Na verdade, se não tivesse ocorrido apensação, e os processos prosseguissem a sua marcha com inteira independência, a penhora mantinha a virtualidade de indicar a data com base na qual se deve aferir se o crédito reclamado está ou não garantido por privilégio creditório. Nesse processo, e por referência à penhora nele efectivada, o credor privilegiado podia reclamar os créditos inscritos para cobrança no ano corrente na data da penhora ou nos dois anos anteriores (IMI) ou que se constituíram nos três anos imediatamente anteriores á penhora (IRS).
Ora, não há qualquer razão atendível para que essa função fosse anulada em virtude da apensação dos processos Bem pelo contrário, isso constituía uma violação das normas legais que conferem ao crédito a qualidade de privilegiado por referência a uma penhora. Essas normas não afirmam que o privilégio creditório apenas se concretiza por referência à primeira penhora, o que de resto seria inconstitucional por desconsiderar os demais credores privilegiados. O que essas normas substantivas estabelecem é que as obrigações que podem gozar de privilégios são as obrigações de imposto nascidas no ano em que a penhora se realiza e as obrigações de impostos nascidas nos dois (ou três) anos anteriores; e não se toma posição quanto ao problema da preclusão dessa penhora relativamente a privilégios posteriores abrangidos por novas penhoras.

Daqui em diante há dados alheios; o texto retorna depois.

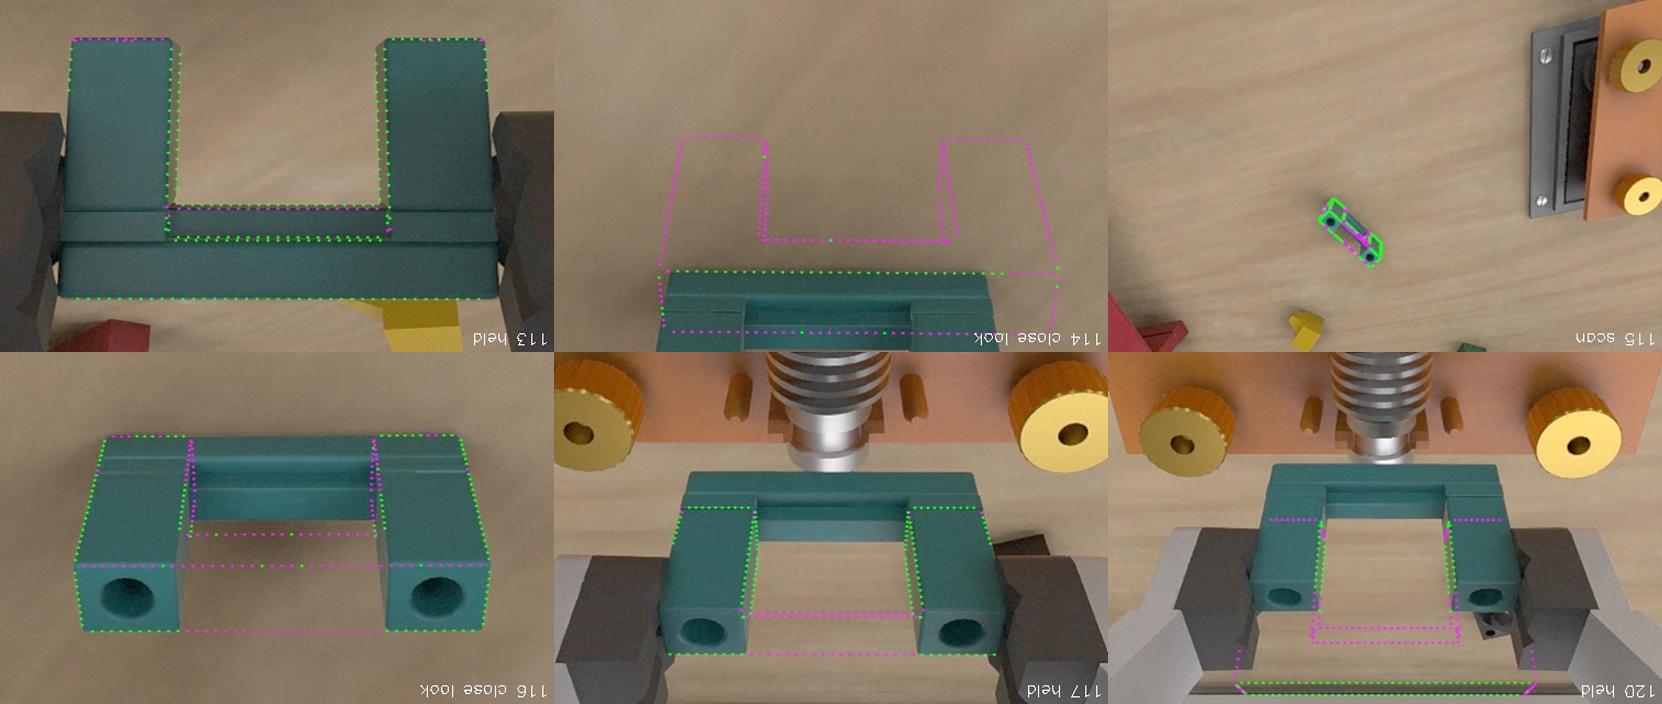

A sentença recorrida, por não dar qualquer relevância jurídica à segunda penhora, como se impunha, acabou por graduar erradamente os créditos reclamados. Cumpre, pois, refazer a graduação efectuada, dando integral provimento ao recurso da Fazenda Pública.

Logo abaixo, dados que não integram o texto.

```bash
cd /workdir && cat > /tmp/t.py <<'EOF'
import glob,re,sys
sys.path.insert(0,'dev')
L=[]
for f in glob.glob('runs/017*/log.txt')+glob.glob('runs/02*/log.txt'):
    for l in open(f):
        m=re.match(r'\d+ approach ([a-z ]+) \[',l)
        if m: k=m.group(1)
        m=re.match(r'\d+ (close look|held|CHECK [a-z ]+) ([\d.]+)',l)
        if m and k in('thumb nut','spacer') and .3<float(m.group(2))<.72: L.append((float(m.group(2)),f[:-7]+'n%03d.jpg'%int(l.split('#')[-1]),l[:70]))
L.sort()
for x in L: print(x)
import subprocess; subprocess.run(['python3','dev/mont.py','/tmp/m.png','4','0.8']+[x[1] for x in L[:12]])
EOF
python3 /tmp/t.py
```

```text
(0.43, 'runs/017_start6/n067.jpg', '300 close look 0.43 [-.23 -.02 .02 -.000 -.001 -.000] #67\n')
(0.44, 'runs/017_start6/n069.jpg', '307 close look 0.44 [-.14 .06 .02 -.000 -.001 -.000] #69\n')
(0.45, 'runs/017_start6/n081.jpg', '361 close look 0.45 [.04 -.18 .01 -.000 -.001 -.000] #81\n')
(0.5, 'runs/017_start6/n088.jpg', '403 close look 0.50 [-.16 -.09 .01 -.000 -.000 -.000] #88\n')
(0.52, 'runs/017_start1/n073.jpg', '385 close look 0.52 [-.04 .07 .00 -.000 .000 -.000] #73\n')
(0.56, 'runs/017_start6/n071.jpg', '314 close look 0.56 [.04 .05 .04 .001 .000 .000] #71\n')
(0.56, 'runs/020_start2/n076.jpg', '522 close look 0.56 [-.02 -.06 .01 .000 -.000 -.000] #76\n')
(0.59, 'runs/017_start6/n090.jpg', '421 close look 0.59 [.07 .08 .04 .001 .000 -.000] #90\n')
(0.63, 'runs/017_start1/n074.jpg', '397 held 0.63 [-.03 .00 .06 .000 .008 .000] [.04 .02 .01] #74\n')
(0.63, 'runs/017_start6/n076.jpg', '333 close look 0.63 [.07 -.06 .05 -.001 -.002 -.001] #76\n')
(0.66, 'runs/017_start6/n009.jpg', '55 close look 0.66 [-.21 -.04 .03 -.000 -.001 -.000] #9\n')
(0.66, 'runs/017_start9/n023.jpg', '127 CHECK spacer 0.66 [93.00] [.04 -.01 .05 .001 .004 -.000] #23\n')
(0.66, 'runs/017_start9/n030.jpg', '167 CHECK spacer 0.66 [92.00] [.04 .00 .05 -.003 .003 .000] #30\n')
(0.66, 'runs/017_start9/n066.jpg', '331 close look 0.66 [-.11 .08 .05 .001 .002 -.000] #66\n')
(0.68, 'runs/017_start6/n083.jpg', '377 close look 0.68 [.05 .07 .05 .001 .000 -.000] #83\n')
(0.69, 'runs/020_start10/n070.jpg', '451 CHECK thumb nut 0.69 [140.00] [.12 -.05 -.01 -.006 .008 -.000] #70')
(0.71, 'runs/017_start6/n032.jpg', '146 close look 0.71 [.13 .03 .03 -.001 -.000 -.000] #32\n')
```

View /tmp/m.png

4. Face ao exposto, acordam os juízes da Secção de Contencioso Tributário do Supremo Tribunal Administrativo em conceder provimento ao recurso, revogando a sentença recorrida no segmento impugnado, que no demais se mantém, e, em consequência:
a) graduar o crédito exequendo de IMI dos anos de 2005 e 2006, inscritos para cobrança em 2006 e 2007, e respectivos juros de mora, em primeiro lugar, a par do créditos já aí graduado;
b) graduar o crédito de IRS do ano de 2006 em 3º lugar, e respectivos juros, a par dos créditos já aí graduados.
Sem custas,
Lisboa, 28 de Setembro de 2011. – Lino Ribeiro (relator) – António CalhauIsabel Marques da Silva.